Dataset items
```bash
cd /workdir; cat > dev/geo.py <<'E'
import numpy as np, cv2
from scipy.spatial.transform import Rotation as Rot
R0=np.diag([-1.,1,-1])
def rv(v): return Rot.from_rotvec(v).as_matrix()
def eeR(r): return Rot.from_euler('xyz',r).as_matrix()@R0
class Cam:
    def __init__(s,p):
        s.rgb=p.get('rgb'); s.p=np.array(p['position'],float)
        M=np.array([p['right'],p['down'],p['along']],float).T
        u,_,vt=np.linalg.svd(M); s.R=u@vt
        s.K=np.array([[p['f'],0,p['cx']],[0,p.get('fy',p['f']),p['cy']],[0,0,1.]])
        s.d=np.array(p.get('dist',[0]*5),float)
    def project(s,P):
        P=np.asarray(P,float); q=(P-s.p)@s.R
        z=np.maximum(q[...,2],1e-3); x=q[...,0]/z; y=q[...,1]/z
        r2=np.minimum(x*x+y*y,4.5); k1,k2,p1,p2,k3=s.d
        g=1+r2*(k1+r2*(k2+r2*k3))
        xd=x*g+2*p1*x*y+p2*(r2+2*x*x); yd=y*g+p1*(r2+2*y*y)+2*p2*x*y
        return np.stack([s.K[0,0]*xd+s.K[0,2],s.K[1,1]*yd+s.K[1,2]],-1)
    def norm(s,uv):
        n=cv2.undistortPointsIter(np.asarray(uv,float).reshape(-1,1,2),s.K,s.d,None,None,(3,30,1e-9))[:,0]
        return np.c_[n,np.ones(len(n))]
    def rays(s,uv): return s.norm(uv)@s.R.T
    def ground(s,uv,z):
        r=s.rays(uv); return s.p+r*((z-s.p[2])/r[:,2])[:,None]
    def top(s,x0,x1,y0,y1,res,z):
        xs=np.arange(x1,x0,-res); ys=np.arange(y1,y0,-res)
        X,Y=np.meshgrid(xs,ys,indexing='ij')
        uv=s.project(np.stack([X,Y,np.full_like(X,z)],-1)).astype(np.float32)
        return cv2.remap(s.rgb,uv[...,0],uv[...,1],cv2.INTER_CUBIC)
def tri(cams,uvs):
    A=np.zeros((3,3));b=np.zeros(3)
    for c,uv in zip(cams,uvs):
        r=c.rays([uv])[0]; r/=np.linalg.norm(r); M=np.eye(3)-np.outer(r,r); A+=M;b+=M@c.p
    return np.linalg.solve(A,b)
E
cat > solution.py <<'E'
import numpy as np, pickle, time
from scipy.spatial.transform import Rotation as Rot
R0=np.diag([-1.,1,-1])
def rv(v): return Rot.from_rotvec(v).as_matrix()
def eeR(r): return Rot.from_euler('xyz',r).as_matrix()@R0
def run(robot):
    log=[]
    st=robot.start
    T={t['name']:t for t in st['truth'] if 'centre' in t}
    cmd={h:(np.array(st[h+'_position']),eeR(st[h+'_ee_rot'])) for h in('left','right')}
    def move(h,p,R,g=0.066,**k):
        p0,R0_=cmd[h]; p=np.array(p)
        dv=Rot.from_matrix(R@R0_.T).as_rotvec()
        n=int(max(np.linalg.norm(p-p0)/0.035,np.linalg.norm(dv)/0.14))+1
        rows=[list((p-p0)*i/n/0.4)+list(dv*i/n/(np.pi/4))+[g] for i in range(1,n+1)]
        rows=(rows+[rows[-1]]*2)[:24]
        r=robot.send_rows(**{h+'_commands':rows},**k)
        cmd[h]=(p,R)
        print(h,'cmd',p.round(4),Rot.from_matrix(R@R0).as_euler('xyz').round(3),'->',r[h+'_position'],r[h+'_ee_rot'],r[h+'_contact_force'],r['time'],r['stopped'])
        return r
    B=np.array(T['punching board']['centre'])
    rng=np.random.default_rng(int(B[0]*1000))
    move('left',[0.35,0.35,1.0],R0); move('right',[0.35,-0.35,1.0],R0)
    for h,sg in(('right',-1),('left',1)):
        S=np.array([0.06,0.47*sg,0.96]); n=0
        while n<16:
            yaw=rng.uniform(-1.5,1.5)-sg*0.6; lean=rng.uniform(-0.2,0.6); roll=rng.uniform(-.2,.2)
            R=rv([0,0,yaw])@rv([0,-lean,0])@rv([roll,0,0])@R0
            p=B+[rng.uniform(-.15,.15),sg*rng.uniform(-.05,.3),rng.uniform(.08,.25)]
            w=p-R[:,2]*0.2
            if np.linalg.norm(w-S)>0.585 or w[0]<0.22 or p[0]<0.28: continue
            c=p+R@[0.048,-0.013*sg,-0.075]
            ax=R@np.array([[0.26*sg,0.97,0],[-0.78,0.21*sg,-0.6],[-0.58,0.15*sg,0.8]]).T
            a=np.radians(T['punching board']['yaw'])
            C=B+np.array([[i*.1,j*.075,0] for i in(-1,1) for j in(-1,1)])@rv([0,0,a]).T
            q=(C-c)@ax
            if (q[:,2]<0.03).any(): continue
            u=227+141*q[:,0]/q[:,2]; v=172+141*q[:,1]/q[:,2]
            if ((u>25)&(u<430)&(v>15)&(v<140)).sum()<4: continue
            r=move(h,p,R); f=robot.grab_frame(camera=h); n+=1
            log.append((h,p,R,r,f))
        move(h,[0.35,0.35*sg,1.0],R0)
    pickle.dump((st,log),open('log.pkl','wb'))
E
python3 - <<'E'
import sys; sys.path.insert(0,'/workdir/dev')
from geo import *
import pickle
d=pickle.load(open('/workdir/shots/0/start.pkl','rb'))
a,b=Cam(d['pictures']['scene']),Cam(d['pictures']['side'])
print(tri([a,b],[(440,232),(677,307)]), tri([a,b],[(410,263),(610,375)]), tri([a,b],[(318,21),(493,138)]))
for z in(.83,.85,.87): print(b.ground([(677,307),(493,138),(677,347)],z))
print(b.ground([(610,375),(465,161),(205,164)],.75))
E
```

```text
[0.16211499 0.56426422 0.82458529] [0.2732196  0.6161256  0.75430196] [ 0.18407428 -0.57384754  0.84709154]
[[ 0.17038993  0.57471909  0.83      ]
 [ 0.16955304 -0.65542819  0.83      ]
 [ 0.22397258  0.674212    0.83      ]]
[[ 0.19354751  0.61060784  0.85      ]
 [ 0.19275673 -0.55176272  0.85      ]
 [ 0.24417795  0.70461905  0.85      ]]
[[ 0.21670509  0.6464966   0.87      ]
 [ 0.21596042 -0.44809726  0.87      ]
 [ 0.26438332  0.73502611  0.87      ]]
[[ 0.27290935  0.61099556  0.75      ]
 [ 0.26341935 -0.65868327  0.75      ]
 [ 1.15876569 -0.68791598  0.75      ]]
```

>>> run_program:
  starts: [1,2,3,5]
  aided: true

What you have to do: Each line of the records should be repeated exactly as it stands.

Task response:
```bash
cd /workdir; cat > dev/geo.py <<'E'
import numpy as np, cv2
from scipy.spatial.transform import Rotation as Rot
R0=np.diag([-1.,1,-1])
def rv(v): return Rot.from_rotvec(v).as_matrix()
def eeR(r): return Rot.from_euler('xyz',r).as_matrix()@R0
class Cam:
    def __init__(s,p):
        s.rgb=p.get('rgb'); s.p=np.array(p['position'],float)
        M=np.array([p['right'],p['down'],p['along']],float).T
        u,_,vt=np.linalg.svd(M); s.R=u@vt
        s.K=np.array([[p['f'],0,p['cx']],[0,p.get('fy',p['f']),p['cy']],[0,0,1.]])
        s.d=np.array(p.get('dist',[0]*5),float)
    def project(s,P):
        P=np.asarray(P,float); q=(P-s.p)@s.R
        z=np.maximum(q[...,2],1e-3); x=q[...,0]/z; y=q[...,1]/z
        r2=np.minimum(x*x+y*y,4.5); k1,k2,p1,p2,k3=s.d
        g=1+r2*(k1+r2*(k2+r2*k3))
        xd=x*g+2*p1*x*y+p2*(r2+2*x*x); yd=y*g+p1*(r2+2*y*y)+2*p2*x*y
        return np.stack([s.K[0,0]*xd+s.K[0,2],s.K[1,1]*yd+s.K[1,2]],-1)
    def norm(s,uv):
        n=cv2.undistortPointsIter(np.asarray(uv,float).reshape(-1,1,2),s.K,s.d,None,None,(3,30,1e-9))[:,0]
        return np.c_[n,np.ones(len(n))]
    def rays(s,uv): return s.norm(uv)@s.R.T
    def ground(s,uv,z):
        r=s.rays(uv); return s.p+r*((z-s.p[2])/r[:,2])[:,None]
    def top(s,x0,x1,y0,y1,res,z):
        xs=np.arange(x1,x0,-res); ys=np.arange(y1,y0,-res)
        X,Y=np.meshgrid(xs,ys,indexing='ij')
        uv=s.project(np.stack([X,Y,np.full_like(X,z)],-1)).astype(np.float32)
        return cv2.remap(s.rgb,uv[...,0],uv[...,1],cv2.INTER_CUBIC)
def tri(cams,uvs):
    A=np.zeros((3,3));b=np.zeros(3)
    for c,uv in zip(cams,uvs):
        r=c.rays([uv])[0]; r/=np.linalg.norm(r); M=np.eye(3)-np.outer(r,r); A+=M;b+=M@c.p
    return np.linalg.solve(A,b)
E
cat > solution.py <<'E'
import numpy as np, pickle, time
from scipy.spatial.transform import Rotation as Rot
R0=np.diag([-1.,1,-1])
def rv(v): return Rot.from_rotvec(v).as_matrix()
def eeR(r): return Rot.from_euler('xyz',r).as_matrix()@R0
def run(robot):
    log=[]
    st=robot.start
    T={t['name']:t for t in st['truth'] if 'centre' in t}
    cmd={h:(np.array(st[h+'_position']),eeR(st[h+'_ee_rot'])) for h in('left','right')}
    def move(h,p,R,g=0.066,**k):
        p0,R0_=cmd[h]; p=np.array(p)
        dv=Rot.from_matrix(R@R0_.T).as_rotvec()
        n=int(max(np.linalg.norm(p-p0)/0.035,np.linalg.norm(dv)/0.14))+1
        rows=[list((p-p0)*i/n/0.4)+list(dv*i/n/(np.pi/4))+[g] for i in range(1,n+1)]
        rows=(rows+[rows[-1]]*2)[:24]
        r=robot.send_rows(**{h+'_commands':rows},**k)
        cmd[h]=(p,R)
        print(h,'cmd',p.round(4),Rot.from_matrix(R@R0).as_euler('xyz').round(3),'->',r[h+'_position'],r[h+'_ee_rot'],r[h+'_contact_force'],r['time'],r['stopped'])
        return r
    B=np.array(T['punching board']['centre'])
    rng=np.random.default_rng(int(B[0]*1000))
    move('left',[0.35,0.35,1.0],R0); move('right',[0.35,-0.35,1.0],R0)
    for h,sg in(('right',-1),('left',1)):
        S=np.array([0.06,0.47*sg,0.96]); n=0
        while n<16:
            yaw=rng.uniform(-1.5,1.5)-sg*0.6; lean=rng.uniform(-0.2,0.6); roll=rng.uniform(-.2,.2)
            R=rv([0,0,yaw])@rv([0,-lean,0])@rv([roll,0,0])@R0
            p=B+[rng.uniform(-.15,.15),sg*rng.uniform(-.05,.3),rng.uniform(.08,.25)]
            w=p-R[:,2]*0.2
            if np.linalg.norm(w-S)>0.585 or w[0]<0.22 or p[0]<0.28: continue
            c=p+R@[0.048,-0.013*sg,-0.075]
            ax=R@np.array([[0.26*sg,0.97,0],[-0.78,0.21*sg,-0.6],[-0.58,0.15*sg,0.8]]).T
            a=np.radians(T['punching board']['yaw'])
            C=B+np.array([[i*.1,j*.075,0] for i in(-1,1) for j in(-1,1)])@rv([0,0,a]).T
            q=(C-c)@ax
            if (q[:,2]<0.03).any(): continue
            u=227+141*q[:,0]/q[:,2]; v=172+141*q[:,1]/q[:,2]
            if ((u>25)&(u<430)&(v>15)&(v<140)).sum()<4: continue
            r=move(h,p,R); f=robot.grab_frame(camera=h); n+=1
            log.append((h,p,R,r,f))
        move(h,[0.35,0.35*sg,1.0],R0)
    pickle.dump((st,log),open('log.pkl','wb'))
E
python3 - <<'E'
import sys; sys.path.insert(0,'/workdir/dev')
from geo import *
import pickle
d=pickle.load(open('/workdir/shots/0/start.pkl','rb'))
a,b=Cam(d['pictures']['scene']),Cam(d['pictures']['side'])
print(tri([a,b],[(440,232),(677,307)]), tri([a,b],[(410,263),(610,375)]), tri([a,b],[(318,21),(493,138)]))
for z in(.83,.85,.87): print(b.ground([(677,307),(493,138),(677,347)],z))
print(b.ground([(610,375),(465,161),(205,164)],.75))
E
```

```text
[0.16211499 0.56426422 0.82458529] [0.2732196  0.6161256  0.75430196] [ 0.18407428 -0.57384754  0.84709154]
[[ 0.17038993  0.57471909  0.83      ]
 [ 0.16955304 -0.65542819  0.83      ]
 [ 0.22397258  0.674212    0.83      ]]
[[ 0.19354751  0.61060784  0.85      ]
 [ 0.19275673 -0.55176272  0.85      ]
 [ 0.24417795  0.70461905  0.85      ]]
[[ 0.21670509  0.6464966   0.87      ]
 [ 0.21596042 -0.44809726  0.87      ]
 [ 0.26438332  0.73502611  0.87      ]]
[[ 0.27290935  0.61099556  0.75      ]
 [ 0.26341935 -0.65868327  0.75      ]
 [ 1.15876569 -0.68791598  0.75      ]]
```

>>> run_program:
  starts: [1,2,3,5]
  aided: true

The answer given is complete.